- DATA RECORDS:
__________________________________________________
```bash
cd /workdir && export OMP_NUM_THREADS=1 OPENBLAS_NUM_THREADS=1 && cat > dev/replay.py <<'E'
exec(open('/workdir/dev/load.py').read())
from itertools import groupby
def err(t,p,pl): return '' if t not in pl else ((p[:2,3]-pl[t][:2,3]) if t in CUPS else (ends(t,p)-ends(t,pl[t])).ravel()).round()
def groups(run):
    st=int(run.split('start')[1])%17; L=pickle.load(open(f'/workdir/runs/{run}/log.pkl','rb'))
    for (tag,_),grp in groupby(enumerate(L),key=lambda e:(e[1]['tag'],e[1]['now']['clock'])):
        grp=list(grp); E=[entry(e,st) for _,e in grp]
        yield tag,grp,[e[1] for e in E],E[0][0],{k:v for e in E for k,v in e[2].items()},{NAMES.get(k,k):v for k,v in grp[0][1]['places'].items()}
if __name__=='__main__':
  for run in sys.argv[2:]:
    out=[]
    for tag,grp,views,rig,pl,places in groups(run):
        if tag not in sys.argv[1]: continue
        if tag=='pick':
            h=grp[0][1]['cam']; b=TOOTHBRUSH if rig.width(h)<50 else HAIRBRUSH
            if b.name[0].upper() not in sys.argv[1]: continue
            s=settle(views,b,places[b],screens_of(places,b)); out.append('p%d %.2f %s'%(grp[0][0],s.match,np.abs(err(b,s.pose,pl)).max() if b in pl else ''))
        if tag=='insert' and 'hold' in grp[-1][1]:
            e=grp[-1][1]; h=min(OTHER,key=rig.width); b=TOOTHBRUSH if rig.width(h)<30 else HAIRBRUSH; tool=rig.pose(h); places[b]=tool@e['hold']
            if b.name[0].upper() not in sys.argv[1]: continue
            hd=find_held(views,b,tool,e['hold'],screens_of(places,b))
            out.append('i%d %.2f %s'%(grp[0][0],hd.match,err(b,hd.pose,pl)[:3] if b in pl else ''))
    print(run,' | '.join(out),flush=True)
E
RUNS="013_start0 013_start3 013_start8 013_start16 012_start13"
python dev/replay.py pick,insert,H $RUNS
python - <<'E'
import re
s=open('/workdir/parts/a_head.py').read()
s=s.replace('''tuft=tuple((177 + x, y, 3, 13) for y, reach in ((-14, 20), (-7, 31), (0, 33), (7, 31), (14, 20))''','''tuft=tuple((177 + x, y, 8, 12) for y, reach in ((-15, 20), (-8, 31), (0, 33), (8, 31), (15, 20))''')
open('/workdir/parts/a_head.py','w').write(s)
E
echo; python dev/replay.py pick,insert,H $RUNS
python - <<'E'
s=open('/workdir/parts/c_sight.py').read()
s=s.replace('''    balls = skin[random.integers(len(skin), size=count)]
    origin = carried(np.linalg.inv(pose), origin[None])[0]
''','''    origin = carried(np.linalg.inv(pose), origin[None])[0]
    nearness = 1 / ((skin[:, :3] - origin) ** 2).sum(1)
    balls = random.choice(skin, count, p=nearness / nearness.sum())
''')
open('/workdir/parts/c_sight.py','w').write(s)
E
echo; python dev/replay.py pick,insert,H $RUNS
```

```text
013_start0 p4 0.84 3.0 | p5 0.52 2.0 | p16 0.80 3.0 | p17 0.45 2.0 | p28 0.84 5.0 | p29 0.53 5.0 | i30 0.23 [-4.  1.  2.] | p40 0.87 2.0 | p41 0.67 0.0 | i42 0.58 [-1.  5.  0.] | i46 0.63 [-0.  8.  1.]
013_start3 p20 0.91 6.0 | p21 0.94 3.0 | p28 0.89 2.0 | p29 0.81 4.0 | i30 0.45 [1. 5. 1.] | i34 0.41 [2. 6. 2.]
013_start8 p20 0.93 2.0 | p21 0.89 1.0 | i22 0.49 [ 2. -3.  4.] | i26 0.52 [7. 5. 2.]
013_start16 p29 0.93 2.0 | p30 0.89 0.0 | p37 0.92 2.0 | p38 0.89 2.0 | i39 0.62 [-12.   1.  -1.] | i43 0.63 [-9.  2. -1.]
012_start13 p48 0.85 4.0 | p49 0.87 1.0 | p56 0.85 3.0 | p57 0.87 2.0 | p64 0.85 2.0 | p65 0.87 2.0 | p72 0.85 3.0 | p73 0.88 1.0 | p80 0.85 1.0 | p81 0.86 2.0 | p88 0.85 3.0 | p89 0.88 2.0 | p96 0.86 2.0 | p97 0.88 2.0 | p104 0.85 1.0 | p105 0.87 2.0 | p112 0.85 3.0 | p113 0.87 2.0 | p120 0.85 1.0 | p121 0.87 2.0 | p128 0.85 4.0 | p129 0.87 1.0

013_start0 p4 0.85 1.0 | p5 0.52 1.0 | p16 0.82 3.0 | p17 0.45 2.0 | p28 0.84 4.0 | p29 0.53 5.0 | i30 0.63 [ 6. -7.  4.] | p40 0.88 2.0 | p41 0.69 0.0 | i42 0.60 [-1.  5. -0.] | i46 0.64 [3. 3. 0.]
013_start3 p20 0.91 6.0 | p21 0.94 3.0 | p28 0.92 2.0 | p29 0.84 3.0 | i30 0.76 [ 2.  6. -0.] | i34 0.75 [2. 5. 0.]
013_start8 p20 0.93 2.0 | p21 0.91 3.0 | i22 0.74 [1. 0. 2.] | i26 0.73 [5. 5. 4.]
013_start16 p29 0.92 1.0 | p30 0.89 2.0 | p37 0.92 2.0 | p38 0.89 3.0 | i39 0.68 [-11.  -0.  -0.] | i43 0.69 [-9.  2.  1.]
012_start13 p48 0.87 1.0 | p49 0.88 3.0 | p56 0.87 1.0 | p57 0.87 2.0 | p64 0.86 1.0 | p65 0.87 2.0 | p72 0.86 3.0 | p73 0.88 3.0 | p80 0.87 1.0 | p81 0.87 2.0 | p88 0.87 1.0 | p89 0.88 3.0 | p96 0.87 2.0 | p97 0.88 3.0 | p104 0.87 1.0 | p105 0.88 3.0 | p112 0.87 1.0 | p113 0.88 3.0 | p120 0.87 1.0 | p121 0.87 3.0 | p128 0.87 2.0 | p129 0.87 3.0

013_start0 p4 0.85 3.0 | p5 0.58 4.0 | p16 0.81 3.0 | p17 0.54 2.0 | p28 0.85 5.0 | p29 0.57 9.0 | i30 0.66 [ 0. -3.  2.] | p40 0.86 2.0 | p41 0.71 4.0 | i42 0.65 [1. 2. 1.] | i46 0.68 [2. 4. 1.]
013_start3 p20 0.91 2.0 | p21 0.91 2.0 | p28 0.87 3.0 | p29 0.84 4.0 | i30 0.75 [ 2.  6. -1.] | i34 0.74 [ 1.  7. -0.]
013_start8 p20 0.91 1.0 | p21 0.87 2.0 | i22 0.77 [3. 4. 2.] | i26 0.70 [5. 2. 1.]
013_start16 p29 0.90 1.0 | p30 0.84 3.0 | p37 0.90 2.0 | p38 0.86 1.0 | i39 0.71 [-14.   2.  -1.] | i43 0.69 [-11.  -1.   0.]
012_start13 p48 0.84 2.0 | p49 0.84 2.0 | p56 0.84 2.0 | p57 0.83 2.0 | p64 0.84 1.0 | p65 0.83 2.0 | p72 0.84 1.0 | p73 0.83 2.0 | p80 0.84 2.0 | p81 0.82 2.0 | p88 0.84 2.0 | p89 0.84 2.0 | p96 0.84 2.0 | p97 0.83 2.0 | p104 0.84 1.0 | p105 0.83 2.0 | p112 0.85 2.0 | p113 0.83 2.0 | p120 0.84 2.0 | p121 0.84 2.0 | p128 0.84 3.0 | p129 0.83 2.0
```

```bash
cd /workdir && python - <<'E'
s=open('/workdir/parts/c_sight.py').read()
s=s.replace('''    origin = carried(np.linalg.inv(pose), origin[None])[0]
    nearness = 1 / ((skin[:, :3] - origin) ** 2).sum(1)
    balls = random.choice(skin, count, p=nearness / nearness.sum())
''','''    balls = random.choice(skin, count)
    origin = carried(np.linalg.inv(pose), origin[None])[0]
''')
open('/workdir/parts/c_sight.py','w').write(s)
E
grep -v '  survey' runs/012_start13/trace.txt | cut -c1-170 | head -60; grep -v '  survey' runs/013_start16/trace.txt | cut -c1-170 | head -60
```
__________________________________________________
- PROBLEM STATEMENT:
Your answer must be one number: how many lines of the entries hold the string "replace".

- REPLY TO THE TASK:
3